Dr Derek Williams has been Chair of the Wagner Society of Scotland since 2017. Alongside his career as a teacher of composition, orchestration and pianoforte at Edinburgh University, Derek has been self-employed variously as composer, conductor, musical director and record producer for a range of international clients including Sir Robert Helpmann, Sir Howard Morrison and Caroline O’Connor. He has been regularly commissioned as orchestrator, composer and conductor with 27 IMDb feature film credits, and 33 Discogs recording credits. This talk on Siegfried Wagner’s life as a husband and as a composer living in the shadow of his famous father will be Derek’s third talk for the Society, having previously given lectures titled Wagner and the Third Reich, and Wahnfried: ‘My Delusions Have Found Peace’.

14th February
John Anderton
‘The Chorus in Wagner’s Operas’

John will describe the role of the chorus in Wagner’s operas taking into account his experience in singing in the Edinburgh Festival Chorus during concert performances of Wagner’s operas in the Edinburgh International Festival. As well as being the Secretary of the Wagner Society of Scotland, John obtained a BA in Opera Studies with the Rose Bruford College/ Manchester University. His thesis for his Honours Degree was ‘The Operas of Twentieth Century Scottish Composers’.

14th March
Kevin Stephens
‘Liszt and Wagner: friends, relatives, influences’

Kevin will explore the changing relationship between Liszt and Wagner, from Wagner’s initial fawning approaches to the famous Liszt, through their years of deep friendship, their falling out when Wagner and Cosima got together and their final reconciliation as Bayreuth took shape. Throughout Kevin will look at musical influences passing backwards and forwards between the two.

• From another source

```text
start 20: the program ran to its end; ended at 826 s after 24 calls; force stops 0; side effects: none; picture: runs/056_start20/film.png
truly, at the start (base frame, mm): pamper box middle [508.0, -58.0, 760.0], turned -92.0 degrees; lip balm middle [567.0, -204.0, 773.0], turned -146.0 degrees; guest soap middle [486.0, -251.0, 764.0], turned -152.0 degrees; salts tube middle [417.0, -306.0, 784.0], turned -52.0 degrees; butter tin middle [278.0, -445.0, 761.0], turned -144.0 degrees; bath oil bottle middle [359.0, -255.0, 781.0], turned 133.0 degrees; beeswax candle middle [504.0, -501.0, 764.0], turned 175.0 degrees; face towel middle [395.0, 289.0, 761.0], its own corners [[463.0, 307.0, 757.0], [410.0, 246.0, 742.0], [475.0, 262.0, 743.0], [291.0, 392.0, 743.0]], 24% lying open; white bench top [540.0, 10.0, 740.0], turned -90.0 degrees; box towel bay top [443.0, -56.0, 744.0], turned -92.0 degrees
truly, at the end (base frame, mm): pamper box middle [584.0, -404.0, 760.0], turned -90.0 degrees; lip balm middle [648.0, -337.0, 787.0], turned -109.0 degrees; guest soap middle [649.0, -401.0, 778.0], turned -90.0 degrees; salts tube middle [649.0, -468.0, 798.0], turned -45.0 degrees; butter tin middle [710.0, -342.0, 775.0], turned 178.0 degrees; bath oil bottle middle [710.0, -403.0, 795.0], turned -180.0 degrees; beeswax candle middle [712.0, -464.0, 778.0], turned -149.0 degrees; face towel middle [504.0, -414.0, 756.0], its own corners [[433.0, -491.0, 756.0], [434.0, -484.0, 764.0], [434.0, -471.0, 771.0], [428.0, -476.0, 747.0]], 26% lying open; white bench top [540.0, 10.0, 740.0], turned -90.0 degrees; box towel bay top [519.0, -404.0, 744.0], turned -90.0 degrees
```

Kevin Stephen has had a portfolio career in music and opera including stints as a publisher, author, critic, festival director, administrator, consultant, lecturer and tutor on the Rose Bruford opera degree course. He spends time as a pub pianist, a season at Butlins and many appearances live on the stage of the Royal Opera House.


18th April
Stephen Johnson
‘Janne’s Rhine Journey’

When Sibelius compared writing symphonies to following a river, was he remembering his own journey down the Rhine in 1894, just before his pilgrimage to Bayreuth? However much later commentators protested that the mature Sibelius was untouched by Wagner, the evidence is that the music left a profound and lasting impression. What Sibelius learned fromWagner – in style and in musical thinking – and how he transformed it into something utterly personal, is examined in this illustrated talk.

Writer, broadcaster and composer Stephen Johnson is theauthor of books on Beethoven, Bruckner, Wagner and Mahler.For 14 years he presented BBC Radio 3’s Discovering Music.

16th May
Matthew Shiel
‘Wagner and Liszt: transcriptions of a love triangle’

One of the most valuable tasks that the piano virtuoso Franz Liszt undertook for Richard Wagner was to transcribe his operas for piano, disseminating Wagner’s music far beyond the Bayreuth Festspielhaus to the domestic home audience. Their published correspondence strongly suggests they were madly in love; this lecture explores the nature of said love and the role Cosima Wagner (née Liszt) may have played in this unusual love triangle.

Matthew Shiel is an Honours (first class) graduate in piano, harpsichord and organ performance at the Royal Conservatoire of Scotland where he won several academic and performance prizes including the Mary and Raymond Thomson Organ Scholarship, Bach Prize for Piano, Harpsichord & Organ and Agnes Millar Prize for Outstanding Harmony & Counterpoint.  After serving four years as Director of Music, Choirmaster and Organist of Fairmilehead, Church of Scotland, he was appointed lecturer in interdisciplinary improvisation at Edinburgh Napier University.  Creative Scotland awarded him a bursary to study Dalcroze Eurythmics with Monica Wilkinson. He is currently associate piano teacher to Alison House, Edinburgh University alongside his private piano tuition studio in Edinburgh City Centre. Matthew Shiel will make his concerto debut this summer as solo pianist with the Abbotsford String Orchestra conducted by Derek Williams, as part of the Edinburgh Festival Fringe playing Mozart’s Piano Concerto in D minor (K.466) alongside the world première of Alfredo Caponnetto’s Baroque Concerto.